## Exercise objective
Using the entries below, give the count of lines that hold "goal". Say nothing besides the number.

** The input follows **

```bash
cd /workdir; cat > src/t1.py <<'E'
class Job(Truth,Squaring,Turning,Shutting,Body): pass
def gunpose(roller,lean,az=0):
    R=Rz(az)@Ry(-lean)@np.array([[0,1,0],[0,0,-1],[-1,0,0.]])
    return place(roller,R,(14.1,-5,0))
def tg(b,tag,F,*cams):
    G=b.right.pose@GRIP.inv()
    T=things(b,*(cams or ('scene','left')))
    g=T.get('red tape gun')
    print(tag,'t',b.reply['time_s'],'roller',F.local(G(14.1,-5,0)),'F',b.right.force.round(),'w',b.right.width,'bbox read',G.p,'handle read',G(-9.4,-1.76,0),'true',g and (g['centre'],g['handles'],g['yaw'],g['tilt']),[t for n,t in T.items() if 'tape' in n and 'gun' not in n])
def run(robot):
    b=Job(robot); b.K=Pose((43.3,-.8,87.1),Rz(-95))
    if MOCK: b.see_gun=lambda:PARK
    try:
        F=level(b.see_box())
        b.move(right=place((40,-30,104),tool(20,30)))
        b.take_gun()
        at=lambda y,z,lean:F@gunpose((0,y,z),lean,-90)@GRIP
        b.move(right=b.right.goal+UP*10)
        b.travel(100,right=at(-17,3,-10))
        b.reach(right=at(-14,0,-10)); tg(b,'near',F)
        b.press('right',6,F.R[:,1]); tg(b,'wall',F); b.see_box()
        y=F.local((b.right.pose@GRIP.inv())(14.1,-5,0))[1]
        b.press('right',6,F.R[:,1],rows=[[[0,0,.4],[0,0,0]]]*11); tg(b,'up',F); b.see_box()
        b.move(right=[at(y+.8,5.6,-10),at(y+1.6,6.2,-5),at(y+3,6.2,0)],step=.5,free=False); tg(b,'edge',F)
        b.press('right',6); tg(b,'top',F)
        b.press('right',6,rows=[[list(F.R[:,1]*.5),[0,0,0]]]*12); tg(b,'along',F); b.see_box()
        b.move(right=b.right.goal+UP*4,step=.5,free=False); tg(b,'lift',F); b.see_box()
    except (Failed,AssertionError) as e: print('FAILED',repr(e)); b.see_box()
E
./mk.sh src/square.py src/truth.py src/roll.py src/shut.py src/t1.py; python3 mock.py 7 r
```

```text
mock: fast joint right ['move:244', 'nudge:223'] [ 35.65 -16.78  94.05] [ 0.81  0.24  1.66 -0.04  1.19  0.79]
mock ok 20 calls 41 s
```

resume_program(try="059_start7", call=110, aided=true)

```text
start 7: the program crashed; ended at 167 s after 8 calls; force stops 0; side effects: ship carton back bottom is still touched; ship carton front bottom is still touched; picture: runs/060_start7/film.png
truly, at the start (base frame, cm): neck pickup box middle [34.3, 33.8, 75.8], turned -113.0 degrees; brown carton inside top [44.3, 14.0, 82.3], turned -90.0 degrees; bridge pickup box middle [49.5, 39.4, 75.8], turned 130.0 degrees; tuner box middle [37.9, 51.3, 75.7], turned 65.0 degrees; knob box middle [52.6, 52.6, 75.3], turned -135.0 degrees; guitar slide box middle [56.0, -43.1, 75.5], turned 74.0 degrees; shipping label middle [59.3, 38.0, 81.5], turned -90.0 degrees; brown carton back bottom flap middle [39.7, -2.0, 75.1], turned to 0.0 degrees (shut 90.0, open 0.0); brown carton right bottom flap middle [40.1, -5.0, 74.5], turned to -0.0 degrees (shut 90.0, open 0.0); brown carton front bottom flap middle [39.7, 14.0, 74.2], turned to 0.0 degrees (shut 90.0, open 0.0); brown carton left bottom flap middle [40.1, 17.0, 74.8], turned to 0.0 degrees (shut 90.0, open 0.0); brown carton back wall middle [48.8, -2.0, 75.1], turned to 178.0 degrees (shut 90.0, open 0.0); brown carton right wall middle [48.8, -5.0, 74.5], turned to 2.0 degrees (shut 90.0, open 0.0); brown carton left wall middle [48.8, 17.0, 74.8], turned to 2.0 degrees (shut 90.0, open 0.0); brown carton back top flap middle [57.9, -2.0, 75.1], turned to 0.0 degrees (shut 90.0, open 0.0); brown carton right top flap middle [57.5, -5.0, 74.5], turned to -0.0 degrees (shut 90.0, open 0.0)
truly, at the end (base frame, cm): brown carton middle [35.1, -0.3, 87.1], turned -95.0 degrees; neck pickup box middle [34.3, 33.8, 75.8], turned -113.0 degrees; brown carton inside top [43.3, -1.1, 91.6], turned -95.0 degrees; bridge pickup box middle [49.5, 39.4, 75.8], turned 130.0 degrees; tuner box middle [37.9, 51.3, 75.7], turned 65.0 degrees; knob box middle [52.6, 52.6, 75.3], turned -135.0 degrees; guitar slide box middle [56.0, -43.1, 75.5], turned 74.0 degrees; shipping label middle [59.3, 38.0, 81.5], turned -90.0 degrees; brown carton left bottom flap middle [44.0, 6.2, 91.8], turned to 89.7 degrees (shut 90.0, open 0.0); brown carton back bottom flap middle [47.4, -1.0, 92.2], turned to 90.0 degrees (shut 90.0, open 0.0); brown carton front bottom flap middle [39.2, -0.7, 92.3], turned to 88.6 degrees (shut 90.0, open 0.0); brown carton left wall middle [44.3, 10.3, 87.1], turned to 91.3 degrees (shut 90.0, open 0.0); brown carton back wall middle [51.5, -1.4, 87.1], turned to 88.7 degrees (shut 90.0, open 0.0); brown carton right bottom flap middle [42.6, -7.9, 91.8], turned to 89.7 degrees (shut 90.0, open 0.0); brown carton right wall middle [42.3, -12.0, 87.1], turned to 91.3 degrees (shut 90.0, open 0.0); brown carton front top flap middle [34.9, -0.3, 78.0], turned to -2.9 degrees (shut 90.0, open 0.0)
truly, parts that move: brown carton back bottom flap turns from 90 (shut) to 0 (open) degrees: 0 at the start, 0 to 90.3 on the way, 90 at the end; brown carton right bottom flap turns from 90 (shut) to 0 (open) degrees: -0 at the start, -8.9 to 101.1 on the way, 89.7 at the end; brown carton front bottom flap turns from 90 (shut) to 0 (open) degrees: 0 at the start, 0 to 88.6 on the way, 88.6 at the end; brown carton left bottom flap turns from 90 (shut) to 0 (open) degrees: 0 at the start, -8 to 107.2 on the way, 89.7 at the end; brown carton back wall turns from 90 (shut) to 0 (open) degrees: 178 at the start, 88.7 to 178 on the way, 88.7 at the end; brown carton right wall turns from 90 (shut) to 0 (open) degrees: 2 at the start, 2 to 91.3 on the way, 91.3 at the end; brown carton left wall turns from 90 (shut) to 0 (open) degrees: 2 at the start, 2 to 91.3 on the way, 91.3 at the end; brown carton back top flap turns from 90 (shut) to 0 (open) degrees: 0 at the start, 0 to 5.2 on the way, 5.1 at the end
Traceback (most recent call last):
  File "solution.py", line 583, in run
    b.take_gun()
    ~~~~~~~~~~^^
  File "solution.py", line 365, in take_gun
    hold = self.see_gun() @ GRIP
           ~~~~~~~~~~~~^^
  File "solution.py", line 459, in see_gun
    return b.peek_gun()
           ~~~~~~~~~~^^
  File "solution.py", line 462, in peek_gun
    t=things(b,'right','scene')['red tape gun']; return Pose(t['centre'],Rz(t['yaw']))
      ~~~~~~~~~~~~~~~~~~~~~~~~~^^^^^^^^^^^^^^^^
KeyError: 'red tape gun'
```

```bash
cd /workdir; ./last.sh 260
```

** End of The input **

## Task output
2